What’s more, since the start of their partnership with the American Forest Global ReLeaf Foundation, Chegg has picked up a few more partnerships along the way, effectively creating what they now call the Chegg for Good program. Their motto: to encourage and inspire students to become active on their campus in social causes and become philanthropic leaders who make a difference on their campuses, in their communities, and around the world. Beyond tree planting, Chegg wants students be a catalyst for change and help them realize their dreams of making an impact on the world.

Among many of their initiatives, Chegg has even hosted a competition where four student founded non-profit organizations competed for a chance to receive additional financial support towards their cause. Each organization posted their story on the Chegg blog in order to help drive votes (and ultimately more funding), to their respective programs.

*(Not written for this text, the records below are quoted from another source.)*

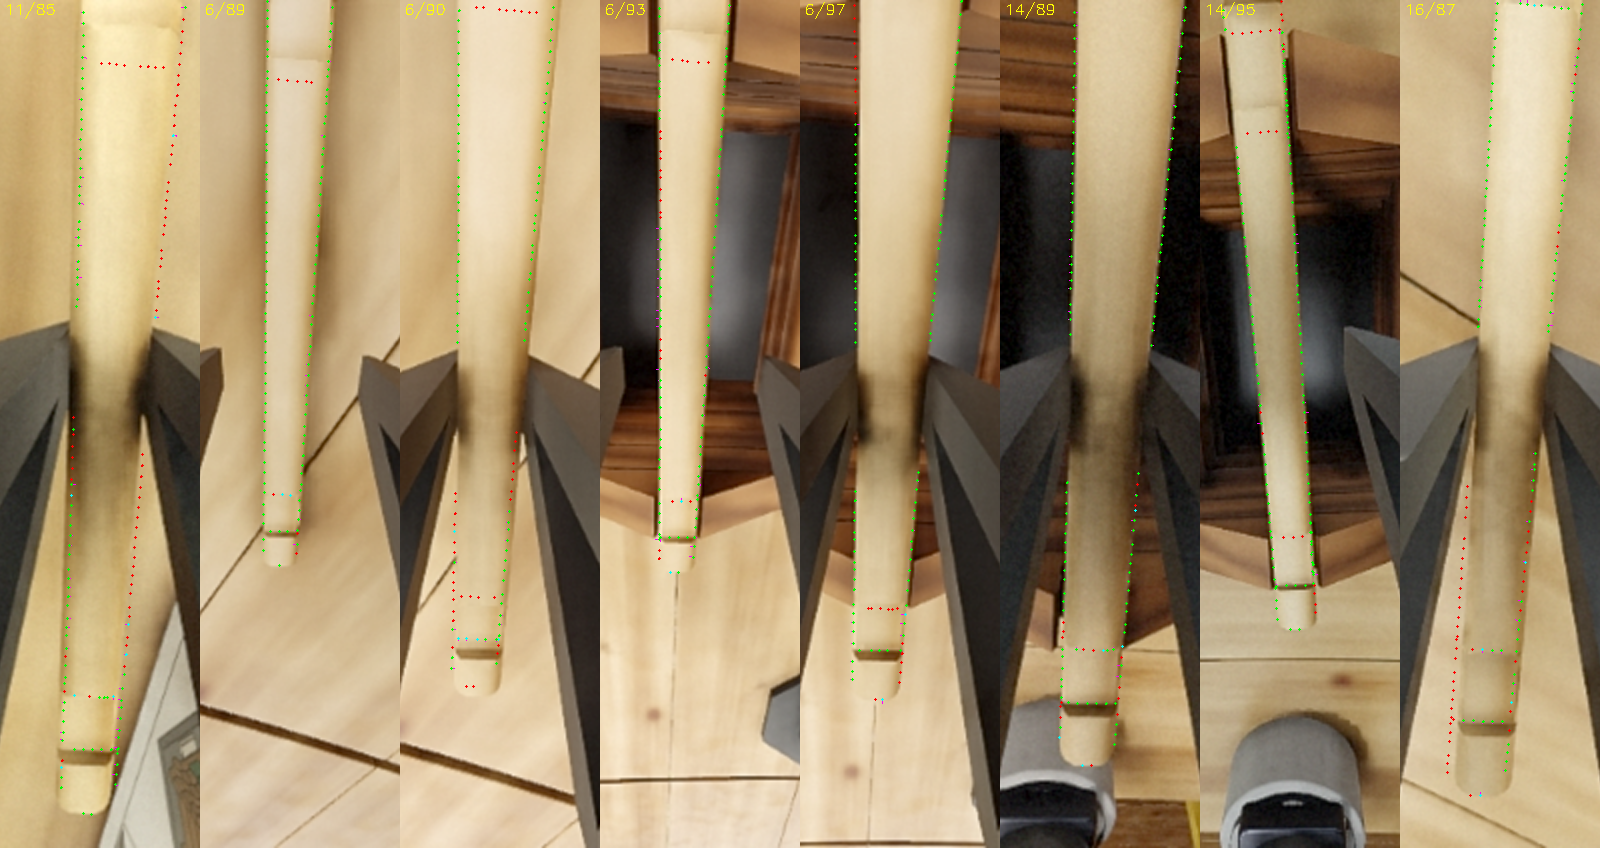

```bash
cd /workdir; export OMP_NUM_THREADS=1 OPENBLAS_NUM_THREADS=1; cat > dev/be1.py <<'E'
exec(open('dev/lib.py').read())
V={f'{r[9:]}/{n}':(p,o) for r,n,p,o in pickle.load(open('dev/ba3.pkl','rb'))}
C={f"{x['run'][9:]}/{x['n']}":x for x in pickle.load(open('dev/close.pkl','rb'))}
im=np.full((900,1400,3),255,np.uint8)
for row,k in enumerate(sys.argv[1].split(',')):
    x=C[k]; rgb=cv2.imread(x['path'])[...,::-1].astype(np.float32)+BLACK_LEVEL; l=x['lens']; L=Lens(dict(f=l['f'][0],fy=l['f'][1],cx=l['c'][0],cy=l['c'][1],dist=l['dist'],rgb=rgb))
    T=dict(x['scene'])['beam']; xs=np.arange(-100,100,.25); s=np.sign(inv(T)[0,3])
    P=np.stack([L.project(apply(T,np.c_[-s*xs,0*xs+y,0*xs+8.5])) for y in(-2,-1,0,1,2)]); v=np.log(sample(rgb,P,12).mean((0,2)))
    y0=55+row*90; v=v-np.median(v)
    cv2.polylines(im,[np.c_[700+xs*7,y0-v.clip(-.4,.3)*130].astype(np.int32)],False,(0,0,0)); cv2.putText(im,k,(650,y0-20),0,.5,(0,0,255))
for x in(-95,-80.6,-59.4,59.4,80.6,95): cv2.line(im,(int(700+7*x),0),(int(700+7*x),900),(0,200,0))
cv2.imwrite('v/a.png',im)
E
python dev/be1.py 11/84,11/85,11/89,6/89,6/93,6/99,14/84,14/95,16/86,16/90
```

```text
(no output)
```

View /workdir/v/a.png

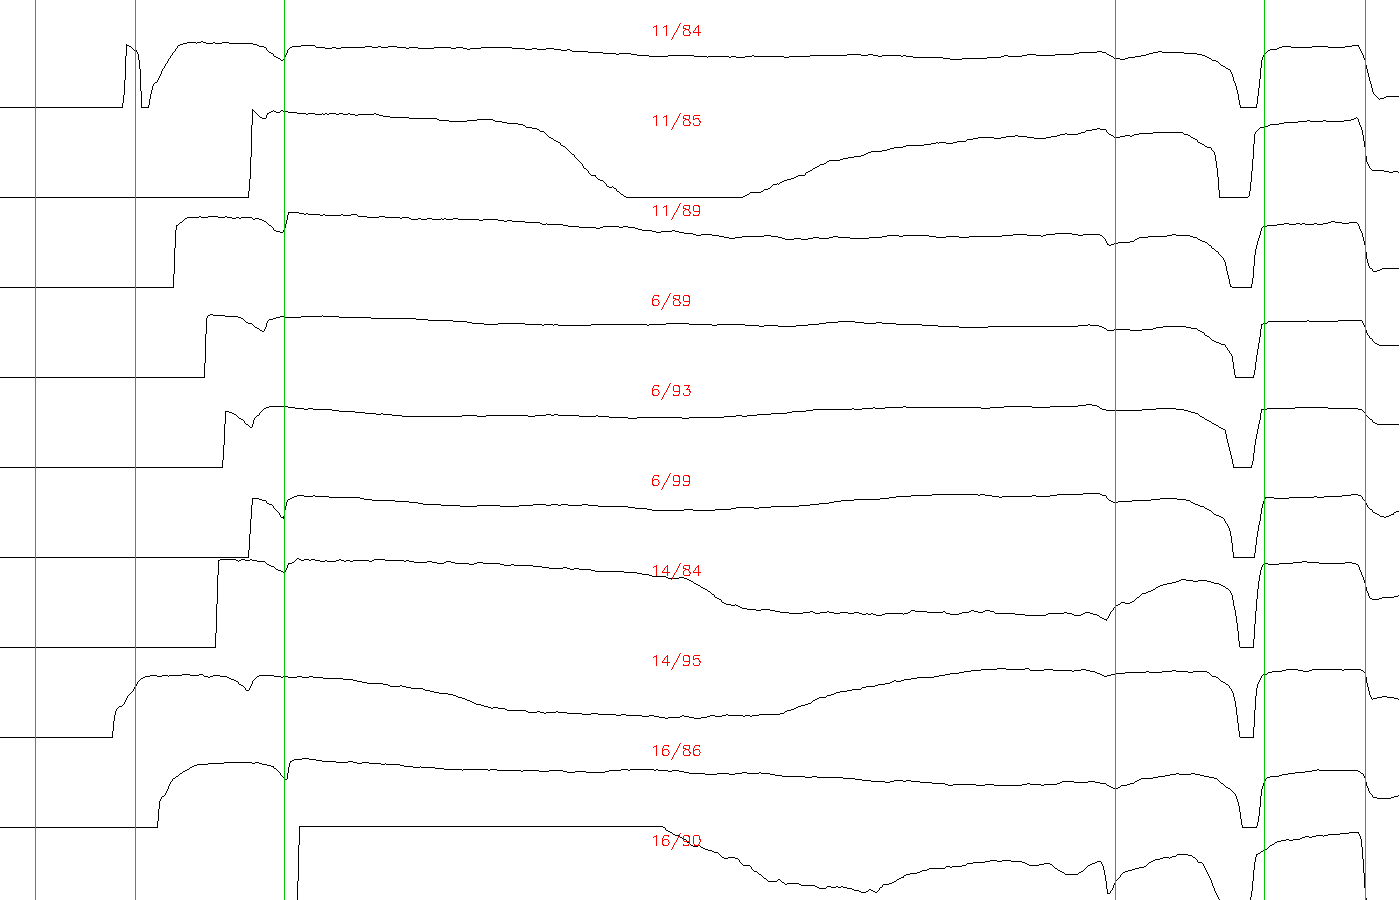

And it doesn’t stop there. Chegg has also sponsored two Habitat for Humanity playhouse builds involving the company’s very own employees. In fact, a new employee volunteer program hopes to encourage everyone on the Chegg team to give five days a year, paid by Chegg, to volunteer with organizations that matter to them.

As they look to the future, Chegg continues to seek out influential partners that will expose students to some unique and once in a lifetime opportunities in the philanthropic space. And with any luck, the circle of giving will continue to spread from the high-level organizations down to the young and ambitious students of the world. Once again, a small idea has flourished into a worldwide network of positive and influential change.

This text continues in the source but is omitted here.